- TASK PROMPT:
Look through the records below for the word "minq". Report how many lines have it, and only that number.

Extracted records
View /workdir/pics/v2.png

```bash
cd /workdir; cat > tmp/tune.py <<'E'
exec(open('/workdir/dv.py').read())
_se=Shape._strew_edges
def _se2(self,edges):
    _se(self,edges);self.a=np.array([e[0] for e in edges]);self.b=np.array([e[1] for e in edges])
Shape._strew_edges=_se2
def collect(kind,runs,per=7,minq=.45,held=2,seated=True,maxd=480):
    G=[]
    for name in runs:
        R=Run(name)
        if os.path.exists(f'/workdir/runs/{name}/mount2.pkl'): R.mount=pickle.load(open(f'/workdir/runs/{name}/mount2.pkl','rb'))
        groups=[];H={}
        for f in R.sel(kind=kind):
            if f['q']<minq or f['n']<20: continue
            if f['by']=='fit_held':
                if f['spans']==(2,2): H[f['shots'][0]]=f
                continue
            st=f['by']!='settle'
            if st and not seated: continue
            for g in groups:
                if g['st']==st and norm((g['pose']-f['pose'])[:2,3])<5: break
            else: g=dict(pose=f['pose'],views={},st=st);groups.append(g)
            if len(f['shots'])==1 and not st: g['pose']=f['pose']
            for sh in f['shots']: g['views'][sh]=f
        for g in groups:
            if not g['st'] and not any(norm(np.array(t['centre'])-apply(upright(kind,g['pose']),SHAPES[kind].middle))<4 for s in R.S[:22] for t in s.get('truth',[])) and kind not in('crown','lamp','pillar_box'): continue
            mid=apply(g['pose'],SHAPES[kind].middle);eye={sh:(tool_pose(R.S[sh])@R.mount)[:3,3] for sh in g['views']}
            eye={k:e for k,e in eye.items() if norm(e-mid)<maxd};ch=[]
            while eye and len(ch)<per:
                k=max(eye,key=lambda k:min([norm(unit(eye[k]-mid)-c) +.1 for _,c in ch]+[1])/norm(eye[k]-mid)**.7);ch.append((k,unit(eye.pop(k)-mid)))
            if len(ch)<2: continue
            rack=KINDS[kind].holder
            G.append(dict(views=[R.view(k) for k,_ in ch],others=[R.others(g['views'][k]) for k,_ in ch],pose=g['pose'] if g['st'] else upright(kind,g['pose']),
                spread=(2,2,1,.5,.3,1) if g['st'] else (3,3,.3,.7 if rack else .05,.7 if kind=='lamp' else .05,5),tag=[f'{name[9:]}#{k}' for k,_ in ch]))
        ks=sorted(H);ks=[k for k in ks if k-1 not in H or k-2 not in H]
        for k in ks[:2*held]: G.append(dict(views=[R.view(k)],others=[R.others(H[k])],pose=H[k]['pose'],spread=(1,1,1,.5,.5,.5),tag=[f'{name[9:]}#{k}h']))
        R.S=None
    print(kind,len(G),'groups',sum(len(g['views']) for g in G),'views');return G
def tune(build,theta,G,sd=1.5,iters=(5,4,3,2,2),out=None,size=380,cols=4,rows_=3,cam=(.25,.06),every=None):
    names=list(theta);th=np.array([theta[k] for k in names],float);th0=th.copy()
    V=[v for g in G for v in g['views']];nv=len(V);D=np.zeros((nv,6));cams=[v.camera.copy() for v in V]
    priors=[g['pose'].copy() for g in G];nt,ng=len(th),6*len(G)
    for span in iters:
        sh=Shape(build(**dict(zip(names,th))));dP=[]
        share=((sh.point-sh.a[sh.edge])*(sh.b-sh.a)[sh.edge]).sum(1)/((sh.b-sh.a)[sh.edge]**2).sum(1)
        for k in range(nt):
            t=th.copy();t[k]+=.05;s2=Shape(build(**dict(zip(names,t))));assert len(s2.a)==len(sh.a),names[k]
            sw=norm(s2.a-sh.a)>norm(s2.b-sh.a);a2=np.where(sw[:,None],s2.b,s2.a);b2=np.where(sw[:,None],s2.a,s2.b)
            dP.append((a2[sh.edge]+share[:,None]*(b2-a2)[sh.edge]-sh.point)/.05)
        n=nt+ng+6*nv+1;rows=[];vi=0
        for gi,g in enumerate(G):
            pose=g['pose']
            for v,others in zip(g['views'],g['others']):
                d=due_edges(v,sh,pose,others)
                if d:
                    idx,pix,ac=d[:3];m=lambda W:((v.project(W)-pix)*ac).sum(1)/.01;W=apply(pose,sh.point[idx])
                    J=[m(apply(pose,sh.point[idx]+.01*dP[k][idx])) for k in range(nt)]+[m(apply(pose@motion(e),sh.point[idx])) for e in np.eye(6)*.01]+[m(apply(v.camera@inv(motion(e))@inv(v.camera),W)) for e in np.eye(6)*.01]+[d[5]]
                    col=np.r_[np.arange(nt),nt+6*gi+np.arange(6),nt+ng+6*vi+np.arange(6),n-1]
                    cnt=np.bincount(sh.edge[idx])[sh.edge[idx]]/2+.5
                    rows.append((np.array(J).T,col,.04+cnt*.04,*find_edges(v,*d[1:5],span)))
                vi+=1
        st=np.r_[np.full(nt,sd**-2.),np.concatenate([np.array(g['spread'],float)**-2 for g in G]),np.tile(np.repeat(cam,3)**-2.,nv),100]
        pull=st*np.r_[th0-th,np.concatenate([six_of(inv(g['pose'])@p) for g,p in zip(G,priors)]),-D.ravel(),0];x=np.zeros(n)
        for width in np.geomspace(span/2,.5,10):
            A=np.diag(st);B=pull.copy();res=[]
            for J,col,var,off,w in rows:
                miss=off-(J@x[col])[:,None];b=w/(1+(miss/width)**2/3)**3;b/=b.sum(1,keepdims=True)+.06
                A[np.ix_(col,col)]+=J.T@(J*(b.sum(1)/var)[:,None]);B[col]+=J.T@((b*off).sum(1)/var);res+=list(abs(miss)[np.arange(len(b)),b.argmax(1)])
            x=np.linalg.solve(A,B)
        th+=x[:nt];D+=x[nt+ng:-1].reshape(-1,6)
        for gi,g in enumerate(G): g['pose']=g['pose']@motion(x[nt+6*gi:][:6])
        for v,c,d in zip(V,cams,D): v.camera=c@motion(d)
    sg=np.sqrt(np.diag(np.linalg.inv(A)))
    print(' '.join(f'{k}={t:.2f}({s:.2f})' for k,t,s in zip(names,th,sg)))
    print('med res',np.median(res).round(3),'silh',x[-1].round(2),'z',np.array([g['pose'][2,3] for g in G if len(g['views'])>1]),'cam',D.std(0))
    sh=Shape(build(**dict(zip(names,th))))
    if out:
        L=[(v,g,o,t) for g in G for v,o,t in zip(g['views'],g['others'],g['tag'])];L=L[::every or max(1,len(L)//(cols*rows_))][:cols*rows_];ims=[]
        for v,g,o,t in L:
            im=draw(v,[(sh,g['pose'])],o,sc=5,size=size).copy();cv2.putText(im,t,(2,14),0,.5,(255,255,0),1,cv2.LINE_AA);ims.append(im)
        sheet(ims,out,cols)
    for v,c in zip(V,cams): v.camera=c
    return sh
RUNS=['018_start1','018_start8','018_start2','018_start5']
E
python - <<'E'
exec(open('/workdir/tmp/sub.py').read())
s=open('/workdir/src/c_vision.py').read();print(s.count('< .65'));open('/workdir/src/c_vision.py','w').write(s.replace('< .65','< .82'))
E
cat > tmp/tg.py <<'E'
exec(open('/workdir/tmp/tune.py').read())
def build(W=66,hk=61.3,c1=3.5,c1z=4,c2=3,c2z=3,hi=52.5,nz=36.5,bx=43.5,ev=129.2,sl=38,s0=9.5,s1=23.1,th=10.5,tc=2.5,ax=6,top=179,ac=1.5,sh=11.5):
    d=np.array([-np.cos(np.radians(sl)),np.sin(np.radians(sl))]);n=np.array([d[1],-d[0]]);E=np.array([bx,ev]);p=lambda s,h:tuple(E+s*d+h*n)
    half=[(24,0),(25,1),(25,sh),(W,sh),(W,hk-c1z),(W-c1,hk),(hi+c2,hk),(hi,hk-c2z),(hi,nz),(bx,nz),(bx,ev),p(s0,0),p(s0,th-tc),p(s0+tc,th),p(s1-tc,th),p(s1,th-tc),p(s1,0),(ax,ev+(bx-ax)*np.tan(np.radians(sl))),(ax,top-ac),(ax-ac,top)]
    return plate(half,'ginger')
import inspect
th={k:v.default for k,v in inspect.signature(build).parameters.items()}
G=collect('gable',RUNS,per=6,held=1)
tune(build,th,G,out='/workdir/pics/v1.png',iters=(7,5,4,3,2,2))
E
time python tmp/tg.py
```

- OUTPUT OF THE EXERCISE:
2